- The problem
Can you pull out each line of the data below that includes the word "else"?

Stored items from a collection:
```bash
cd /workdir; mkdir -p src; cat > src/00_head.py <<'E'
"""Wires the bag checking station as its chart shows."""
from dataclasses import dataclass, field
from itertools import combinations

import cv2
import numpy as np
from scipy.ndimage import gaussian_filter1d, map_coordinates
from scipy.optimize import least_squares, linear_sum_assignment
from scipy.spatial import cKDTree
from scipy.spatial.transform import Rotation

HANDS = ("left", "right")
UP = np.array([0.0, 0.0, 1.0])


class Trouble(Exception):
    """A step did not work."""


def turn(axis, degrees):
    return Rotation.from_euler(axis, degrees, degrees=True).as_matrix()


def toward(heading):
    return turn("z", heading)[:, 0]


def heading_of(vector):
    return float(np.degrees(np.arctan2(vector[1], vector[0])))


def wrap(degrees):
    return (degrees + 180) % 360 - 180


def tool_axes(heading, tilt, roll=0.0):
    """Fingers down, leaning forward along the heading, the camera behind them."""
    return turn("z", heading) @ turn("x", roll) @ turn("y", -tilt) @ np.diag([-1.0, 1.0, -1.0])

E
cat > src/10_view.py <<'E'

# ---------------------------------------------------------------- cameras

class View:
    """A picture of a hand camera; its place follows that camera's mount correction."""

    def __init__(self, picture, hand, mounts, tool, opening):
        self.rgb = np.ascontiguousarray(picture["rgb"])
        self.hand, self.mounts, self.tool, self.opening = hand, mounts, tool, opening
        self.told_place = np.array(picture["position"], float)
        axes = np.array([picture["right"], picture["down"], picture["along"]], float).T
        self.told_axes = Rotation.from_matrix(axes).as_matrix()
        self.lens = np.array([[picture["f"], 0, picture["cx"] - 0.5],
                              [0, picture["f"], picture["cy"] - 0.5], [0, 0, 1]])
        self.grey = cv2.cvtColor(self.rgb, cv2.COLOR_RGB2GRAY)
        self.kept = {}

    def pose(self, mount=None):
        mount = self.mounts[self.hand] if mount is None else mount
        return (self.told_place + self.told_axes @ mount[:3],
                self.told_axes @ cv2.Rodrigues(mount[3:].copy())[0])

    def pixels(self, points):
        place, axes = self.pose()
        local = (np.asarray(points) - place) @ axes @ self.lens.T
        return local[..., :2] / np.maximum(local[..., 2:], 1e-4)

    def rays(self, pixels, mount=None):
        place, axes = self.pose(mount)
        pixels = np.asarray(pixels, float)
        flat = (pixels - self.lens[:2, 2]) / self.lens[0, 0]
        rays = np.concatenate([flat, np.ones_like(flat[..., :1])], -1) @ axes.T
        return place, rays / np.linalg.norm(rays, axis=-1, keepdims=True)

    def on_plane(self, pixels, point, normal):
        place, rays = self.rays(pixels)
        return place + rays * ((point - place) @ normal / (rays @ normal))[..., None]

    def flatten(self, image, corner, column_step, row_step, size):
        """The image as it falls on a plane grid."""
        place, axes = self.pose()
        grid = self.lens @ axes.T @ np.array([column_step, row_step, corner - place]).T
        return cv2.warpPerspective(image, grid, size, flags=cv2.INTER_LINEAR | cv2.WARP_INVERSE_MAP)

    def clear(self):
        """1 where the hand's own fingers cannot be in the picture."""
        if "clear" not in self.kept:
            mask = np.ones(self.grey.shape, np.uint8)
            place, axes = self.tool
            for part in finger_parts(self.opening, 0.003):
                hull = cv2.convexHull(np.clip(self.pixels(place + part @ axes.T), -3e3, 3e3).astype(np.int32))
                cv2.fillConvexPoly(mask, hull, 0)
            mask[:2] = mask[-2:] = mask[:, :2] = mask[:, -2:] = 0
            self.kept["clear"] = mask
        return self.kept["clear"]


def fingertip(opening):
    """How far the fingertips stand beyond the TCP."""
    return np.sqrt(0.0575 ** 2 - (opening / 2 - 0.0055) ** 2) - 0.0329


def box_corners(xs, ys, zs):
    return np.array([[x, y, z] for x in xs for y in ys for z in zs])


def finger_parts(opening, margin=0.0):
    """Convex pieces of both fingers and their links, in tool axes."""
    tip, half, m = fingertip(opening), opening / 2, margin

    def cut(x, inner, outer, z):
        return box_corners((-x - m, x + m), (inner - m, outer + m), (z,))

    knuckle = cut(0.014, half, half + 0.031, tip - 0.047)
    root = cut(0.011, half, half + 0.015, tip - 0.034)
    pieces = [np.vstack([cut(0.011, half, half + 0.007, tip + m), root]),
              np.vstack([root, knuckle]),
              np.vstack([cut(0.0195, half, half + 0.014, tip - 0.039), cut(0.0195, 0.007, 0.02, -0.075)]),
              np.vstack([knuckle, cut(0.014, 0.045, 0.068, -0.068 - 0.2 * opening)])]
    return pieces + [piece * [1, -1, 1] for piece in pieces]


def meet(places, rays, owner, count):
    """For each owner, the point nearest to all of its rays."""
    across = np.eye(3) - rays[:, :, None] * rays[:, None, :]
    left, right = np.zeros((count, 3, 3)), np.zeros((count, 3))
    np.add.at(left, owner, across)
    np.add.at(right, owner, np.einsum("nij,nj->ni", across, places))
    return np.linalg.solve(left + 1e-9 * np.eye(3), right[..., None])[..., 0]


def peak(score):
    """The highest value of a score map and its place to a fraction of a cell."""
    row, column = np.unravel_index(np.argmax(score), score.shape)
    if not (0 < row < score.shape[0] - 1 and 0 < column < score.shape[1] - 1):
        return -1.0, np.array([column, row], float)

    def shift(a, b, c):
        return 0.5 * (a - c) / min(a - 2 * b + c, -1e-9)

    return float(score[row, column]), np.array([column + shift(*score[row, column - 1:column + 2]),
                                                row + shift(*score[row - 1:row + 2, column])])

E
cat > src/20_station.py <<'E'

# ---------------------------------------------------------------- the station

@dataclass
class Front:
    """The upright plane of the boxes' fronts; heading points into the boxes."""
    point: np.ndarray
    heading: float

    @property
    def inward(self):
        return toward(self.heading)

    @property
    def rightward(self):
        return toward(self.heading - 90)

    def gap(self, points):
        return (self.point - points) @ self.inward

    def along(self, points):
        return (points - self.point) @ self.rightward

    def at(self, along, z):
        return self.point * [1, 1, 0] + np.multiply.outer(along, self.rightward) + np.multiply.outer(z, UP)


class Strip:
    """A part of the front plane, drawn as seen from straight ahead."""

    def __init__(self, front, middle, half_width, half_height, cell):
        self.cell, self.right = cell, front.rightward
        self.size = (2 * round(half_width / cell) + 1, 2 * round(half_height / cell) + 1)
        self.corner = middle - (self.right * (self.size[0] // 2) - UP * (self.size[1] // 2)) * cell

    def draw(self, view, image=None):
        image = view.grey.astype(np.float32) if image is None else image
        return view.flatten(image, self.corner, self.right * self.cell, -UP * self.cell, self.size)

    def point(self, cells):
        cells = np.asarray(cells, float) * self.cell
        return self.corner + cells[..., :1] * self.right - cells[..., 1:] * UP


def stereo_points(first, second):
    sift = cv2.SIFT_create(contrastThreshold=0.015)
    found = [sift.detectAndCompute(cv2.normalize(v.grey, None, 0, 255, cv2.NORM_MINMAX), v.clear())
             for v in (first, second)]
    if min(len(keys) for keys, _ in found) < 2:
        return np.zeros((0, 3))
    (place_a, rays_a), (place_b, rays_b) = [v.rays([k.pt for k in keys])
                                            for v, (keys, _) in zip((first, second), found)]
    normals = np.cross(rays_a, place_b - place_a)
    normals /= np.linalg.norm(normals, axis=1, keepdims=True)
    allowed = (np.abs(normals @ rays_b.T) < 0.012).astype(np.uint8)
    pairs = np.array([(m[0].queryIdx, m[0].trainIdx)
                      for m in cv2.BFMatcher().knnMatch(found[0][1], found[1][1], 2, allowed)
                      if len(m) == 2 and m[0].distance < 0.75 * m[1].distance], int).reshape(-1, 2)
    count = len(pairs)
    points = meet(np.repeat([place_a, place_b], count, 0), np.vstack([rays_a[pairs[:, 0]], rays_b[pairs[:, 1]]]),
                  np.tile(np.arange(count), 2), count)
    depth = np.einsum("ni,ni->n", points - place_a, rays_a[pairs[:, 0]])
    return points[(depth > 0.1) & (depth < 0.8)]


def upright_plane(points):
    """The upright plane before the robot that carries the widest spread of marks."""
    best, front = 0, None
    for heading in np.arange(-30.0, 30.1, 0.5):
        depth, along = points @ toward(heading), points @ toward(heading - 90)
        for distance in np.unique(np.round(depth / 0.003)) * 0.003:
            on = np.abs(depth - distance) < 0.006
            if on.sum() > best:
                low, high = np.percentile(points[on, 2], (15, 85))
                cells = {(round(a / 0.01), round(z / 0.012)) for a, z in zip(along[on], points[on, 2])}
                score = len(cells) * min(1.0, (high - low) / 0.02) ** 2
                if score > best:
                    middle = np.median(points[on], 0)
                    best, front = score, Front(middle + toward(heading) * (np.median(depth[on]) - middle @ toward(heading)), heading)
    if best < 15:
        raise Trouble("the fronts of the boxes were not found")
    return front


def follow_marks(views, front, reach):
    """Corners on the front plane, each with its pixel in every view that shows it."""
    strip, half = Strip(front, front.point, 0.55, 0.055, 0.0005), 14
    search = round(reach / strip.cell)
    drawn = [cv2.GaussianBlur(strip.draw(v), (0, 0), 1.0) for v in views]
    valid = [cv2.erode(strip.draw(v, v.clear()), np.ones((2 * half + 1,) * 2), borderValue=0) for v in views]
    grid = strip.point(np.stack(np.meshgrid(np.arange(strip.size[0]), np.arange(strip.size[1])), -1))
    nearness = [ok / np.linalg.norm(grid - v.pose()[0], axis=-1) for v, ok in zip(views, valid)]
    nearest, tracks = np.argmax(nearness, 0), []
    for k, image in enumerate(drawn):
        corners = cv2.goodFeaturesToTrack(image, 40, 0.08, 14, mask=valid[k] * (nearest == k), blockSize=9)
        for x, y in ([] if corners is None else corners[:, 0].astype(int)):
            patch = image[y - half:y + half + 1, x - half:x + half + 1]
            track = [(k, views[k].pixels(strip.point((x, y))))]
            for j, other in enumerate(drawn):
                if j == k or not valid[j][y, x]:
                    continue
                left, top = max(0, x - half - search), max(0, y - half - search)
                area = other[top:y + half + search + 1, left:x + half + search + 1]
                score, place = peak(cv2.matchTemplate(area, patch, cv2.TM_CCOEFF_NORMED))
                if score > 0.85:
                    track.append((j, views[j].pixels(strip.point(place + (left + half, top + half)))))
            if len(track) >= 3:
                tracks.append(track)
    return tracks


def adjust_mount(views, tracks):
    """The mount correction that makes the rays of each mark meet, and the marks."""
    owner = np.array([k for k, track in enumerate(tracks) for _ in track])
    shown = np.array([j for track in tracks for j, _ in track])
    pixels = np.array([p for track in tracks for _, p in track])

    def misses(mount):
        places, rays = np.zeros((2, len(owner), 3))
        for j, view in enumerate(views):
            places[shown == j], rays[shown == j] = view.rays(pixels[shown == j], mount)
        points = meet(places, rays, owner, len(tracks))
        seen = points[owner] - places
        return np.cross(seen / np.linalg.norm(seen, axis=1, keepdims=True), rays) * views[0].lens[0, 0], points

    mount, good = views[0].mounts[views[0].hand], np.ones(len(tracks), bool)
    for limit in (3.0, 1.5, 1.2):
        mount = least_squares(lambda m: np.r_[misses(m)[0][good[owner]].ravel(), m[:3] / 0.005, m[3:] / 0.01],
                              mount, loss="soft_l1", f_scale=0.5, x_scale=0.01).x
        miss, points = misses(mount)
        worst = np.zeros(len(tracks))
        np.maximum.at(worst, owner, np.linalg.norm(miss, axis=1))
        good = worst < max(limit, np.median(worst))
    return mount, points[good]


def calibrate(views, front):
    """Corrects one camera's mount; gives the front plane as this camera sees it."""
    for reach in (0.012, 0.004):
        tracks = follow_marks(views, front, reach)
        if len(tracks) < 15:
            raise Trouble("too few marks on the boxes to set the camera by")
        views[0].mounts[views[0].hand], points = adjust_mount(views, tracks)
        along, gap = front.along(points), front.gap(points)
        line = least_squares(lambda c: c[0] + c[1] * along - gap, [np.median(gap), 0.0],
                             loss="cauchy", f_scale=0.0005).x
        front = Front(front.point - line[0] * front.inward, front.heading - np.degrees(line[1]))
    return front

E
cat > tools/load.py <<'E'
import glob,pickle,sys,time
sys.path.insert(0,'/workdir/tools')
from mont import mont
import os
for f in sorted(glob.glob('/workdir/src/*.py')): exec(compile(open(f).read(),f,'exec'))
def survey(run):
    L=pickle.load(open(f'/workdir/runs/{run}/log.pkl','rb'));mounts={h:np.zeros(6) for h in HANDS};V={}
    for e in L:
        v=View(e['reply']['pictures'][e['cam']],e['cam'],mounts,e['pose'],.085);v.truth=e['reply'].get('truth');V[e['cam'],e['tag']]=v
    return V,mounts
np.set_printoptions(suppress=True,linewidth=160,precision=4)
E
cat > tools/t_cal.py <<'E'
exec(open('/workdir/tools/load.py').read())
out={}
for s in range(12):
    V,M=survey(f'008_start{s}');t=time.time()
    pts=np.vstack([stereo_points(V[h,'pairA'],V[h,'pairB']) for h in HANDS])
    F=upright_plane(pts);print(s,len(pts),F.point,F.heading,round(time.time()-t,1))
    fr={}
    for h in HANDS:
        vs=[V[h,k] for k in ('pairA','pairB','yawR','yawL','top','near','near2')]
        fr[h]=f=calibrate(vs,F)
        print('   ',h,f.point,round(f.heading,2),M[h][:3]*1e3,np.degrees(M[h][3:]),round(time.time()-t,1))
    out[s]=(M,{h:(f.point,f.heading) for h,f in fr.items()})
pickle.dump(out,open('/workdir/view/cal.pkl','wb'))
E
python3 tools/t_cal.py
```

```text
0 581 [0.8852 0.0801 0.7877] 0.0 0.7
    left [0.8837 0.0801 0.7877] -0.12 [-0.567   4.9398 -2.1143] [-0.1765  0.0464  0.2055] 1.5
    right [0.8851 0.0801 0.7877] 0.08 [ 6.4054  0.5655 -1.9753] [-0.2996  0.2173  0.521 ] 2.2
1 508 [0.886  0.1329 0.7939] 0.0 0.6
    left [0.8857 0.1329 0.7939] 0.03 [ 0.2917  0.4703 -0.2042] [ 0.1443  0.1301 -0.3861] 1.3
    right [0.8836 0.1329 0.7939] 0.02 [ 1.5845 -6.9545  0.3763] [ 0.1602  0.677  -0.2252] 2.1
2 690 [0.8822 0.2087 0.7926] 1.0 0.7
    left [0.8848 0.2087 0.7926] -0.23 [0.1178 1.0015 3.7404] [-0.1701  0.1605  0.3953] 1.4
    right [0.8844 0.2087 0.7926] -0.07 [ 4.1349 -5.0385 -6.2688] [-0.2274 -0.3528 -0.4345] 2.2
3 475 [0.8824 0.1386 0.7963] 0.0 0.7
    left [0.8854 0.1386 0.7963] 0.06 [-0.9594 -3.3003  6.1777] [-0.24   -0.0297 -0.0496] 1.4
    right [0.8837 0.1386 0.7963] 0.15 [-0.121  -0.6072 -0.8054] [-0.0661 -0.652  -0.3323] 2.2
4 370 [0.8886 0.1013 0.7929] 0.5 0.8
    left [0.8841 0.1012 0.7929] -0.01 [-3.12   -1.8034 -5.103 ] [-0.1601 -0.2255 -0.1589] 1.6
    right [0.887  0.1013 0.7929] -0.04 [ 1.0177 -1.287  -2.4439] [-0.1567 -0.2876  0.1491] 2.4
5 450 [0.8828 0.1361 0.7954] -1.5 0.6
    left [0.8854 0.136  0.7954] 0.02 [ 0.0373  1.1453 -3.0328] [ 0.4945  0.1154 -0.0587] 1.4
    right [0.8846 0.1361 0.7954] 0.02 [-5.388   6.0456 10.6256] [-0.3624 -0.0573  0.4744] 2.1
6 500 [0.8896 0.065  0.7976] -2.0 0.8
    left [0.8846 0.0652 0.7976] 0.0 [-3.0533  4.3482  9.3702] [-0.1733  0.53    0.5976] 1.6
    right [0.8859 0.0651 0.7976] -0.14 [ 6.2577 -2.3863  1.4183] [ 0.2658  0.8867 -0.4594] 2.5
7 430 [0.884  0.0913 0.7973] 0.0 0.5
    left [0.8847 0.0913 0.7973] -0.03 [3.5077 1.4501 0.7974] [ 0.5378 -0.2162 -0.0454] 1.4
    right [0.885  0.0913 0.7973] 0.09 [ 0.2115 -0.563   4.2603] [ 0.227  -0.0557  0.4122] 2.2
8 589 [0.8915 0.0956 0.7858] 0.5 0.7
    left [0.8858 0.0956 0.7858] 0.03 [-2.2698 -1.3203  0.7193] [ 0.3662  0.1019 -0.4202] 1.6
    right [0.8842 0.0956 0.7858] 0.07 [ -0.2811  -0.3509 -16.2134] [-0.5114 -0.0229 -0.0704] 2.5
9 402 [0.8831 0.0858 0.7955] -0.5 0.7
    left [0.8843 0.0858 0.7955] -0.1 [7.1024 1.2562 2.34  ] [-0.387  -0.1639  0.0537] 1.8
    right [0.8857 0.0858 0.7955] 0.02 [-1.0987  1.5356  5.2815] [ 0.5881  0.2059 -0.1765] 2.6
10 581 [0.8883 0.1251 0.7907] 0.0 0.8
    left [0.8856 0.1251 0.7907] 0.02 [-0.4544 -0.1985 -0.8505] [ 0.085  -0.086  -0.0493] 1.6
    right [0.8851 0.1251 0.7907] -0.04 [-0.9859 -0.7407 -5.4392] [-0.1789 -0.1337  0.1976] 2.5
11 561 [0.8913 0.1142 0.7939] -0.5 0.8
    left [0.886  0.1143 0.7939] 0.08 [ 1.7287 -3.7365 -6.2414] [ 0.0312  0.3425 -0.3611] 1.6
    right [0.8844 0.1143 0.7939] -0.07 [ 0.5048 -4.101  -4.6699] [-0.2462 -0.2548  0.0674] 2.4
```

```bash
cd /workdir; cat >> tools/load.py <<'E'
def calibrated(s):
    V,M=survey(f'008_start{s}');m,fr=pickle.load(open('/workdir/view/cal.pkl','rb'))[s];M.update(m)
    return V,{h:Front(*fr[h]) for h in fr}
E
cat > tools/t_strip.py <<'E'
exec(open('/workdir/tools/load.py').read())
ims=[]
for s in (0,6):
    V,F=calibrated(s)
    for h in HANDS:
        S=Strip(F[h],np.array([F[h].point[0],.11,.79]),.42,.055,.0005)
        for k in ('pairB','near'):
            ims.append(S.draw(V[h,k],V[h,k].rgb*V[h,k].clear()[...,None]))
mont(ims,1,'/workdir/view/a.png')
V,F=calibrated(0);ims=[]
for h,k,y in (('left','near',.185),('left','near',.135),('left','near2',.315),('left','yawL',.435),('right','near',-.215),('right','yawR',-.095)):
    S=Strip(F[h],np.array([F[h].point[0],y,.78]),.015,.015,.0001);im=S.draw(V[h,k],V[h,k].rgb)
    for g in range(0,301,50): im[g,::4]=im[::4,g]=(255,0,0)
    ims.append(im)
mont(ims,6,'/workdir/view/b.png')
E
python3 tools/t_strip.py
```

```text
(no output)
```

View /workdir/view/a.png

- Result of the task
        mount = self.mounts[self.hand] if mount is None else mount
        image = view.grey.astype(np.float32) if image is None else image
        for x, y in ([] if corners is None else corners[:, 0].astype(int)):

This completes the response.